Как выразился Джон Бакен[885] в 1922 году, Азия весьма неприятно напоминает извержение вулкана, которое может внезапно уничтожить «наш» мир:

Земля бурлит беспорядочной силой и неорганизованным разумом. Вы никогда не задумывались над этим в отношении Китая? Миллионы острых умов задыхаются там, занятые пошлыми поделками. У них нет цели, нет направляющей силы, а потому все их усилия тщетны, мир смеется над Китаем[886].

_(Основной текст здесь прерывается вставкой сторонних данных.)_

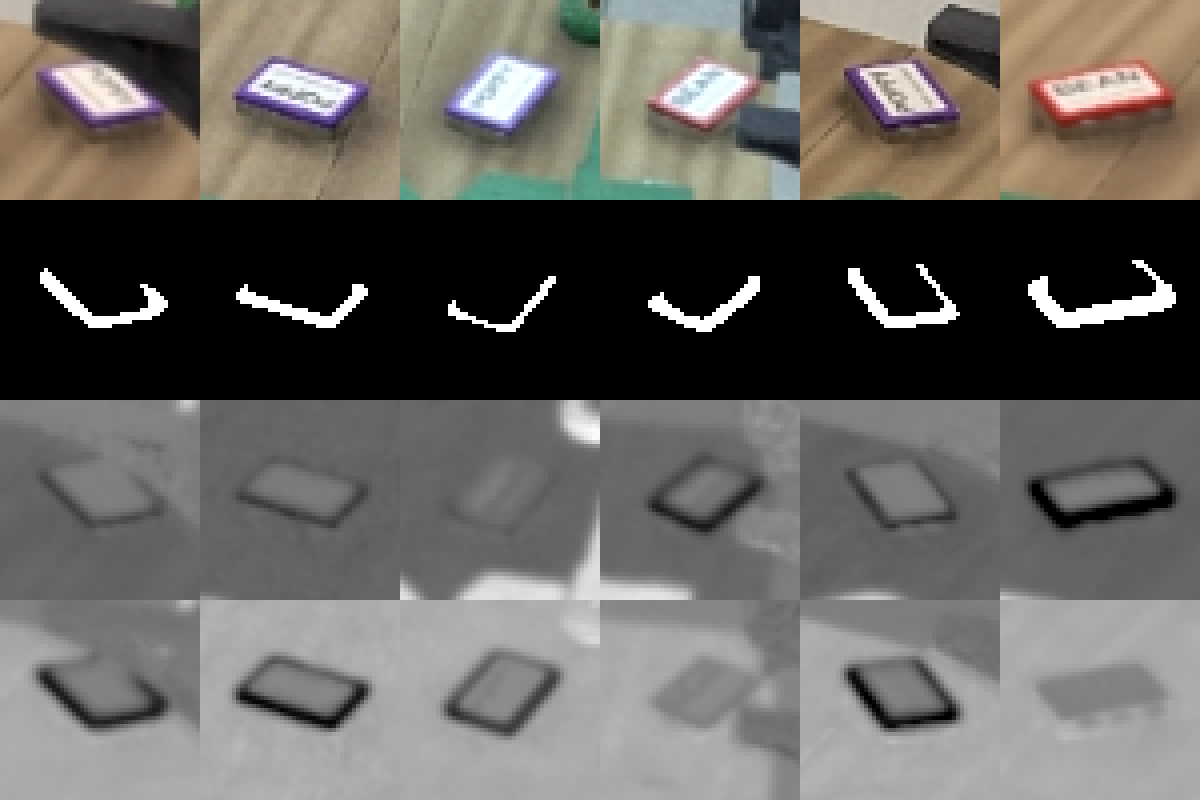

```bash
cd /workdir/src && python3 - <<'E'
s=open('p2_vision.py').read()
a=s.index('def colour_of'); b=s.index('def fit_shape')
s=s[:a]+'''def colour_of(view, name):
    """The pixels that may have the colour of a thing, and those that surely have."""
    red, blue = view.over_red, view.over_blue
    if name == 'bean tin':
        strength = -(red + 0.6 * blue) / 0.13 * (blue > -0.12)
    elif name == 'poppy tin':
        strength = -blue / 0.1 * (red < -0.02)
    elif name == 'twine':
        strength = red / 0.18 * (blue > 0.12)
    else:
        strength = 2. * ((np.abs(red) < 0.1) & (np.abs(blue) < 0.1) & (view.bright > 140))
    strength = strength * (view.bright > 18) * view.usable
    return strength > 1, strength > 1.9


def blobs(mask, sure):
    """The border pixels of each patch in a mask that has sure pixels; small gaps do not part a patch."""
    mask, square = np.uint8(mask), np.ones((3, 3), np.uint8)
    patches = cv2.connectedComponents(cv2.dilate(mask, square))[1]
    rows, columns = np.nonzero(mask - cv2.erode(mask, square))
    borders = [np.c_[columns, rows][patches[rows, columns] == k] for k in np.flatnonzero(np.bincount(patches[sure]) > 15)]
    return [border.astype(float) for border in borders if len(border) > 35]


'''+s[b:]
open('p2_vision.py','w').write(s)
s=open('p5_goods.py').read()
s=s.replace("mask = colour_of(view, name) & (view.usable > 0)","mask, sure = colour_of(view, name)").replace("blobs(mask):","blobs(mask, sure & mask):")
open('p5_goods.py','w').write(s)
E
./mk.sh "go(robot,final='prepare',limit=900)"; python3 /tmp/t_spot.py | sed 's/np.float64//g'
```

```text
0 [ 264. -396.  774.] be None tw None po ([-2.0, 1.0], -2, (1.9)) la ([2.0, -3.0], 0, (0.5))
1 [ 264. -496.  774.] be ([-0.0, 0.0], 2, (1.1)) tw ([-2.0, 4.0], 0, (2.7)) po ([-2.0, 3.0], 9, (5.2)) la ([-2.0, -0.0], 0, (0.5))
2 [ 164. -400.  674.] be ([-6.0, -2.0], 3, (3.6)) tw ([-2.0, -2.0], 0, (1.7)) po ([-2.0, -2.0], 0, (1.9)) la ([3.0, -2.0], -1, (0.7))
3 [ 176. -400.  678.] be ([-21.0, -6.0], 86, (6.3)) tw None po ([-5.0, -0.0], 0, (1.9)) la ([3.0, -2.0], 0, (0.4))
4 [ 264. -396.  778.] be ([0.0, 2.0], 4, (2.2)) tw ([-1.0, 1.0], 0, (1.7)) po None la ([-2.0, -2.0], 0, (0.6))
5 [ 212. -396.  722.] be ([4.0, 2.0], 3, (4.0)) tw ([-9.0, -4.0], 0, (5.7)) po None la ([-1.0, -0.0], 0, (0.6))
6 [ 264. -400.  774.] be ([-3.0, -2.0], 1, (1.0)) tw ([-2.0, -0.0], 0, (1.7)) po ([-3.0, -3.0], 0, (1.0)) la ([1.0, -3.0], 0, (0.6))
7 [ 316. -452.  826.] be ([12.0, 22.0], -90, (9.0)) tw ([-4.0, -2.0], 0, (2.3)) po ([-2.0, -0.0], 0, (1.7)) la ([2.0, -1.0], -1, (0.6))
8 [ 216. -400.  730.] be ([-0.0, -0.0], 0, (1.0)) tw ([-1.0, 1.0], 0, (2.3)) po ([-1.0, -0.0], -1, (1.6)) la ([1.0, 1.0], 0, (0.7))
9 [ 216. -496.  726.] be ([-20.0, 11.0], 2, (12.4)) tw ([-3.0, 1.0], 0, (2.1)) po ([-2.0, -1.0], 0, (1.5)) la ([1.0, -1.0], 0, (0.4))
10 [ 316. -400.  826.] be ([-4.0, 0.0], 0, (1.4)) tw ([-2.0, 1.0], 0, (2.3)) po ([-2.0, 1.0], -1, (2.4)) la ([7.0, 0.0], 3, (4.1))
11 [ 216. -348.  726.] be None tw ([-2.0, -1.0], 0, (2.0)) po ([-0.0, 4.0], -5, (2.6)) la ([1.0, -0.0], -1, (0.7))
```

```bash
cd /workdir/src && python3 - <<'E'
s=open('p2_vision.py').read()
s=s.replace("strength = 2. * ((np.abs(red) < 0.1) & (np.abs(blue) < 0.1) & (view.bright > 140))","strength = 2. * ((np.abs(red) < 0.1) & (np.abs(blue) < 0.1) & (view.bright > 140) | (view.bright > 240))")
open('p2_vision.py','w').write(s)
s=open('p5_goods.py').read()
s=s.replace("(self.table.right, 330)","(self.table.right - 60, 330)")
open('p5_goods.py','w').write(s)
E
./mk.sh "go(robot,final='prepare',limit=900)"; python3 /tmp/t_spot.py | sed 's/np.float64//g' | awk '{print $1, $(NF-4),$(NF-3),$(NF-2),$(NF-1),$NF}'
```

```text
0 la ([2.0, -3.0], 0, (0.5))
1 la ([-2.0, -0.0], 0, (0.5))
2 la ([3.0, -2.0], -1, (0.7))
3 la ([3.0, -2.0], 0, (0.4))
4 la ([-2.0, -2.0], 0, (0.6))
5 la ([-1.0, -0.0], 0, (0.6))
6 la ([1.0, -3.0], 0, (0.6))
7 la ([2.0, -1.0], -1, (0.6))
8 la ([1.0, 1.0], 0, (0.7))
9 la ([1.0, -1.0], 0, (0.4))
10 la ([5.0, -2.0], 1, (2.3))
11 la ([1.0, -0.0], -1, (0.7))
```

И если Китай может сорганизоваться (а именно так оно и будет), вот тогда будет не до смеха. А потому усилия Европы направлены на то, чтобы поддерживать себя в состоянии, которое Валери назвал «могучей машиной»[887], [888] – поглощая извне всё, что возможно, и перерабатывать всё к своей пользе, интеллектуально и материально, удерживая Восток в избирательно организованном (или дезорганизованном) состоянии. Однако сделать это можно лишь благодаря ясности видения и анализа. До тех пор, пока мы не увидим Восток таким, каков он есть, его сила – военная, материальная, духовная – рано или поздно сокрушит Европу. Обширные колониальные империи, могучие системы последовательного подавления для того и существовали, чтобы в конечном счете ограждать Европу от того, чего она так боялась. Колониальные сюжеты, какими их увидел Джордж Оруэлл в 1939 году в Марракеше, нельзя воспринимать иначе, как своего рода континентальную эманацию – африканскую, азиатскую, восточную:

Когда идешь по такому городу, как этот, – двести тысяч жителей, из которых по крайней мере у двадцати тысяч в буквальном смысле слова ничего нет, кроме лохмотьев на теле, когда видишь, как эти люди живут, и более того, как легко они умирают, трудно поверить, что находишься среди людей. В действительности все колониальные империи основаны именно на этом. У людей смуглые лица, и более того – их много! Неужели они одной с нами плоти? Есть ли у них хотя бы имена? Или же они всего лишь часть аморфной смуглой массы и обладают индивидуальностью не более, чем, скажем, пчелы или коралловые полипы? Они вырастают из земли, маются и голодают какое-то время, а затем вновь уходят в безымянные холмики на кладбище, и никто не заметит, что их уже нет на свете. Да и сами могилы вскоре сровняются с землей[889].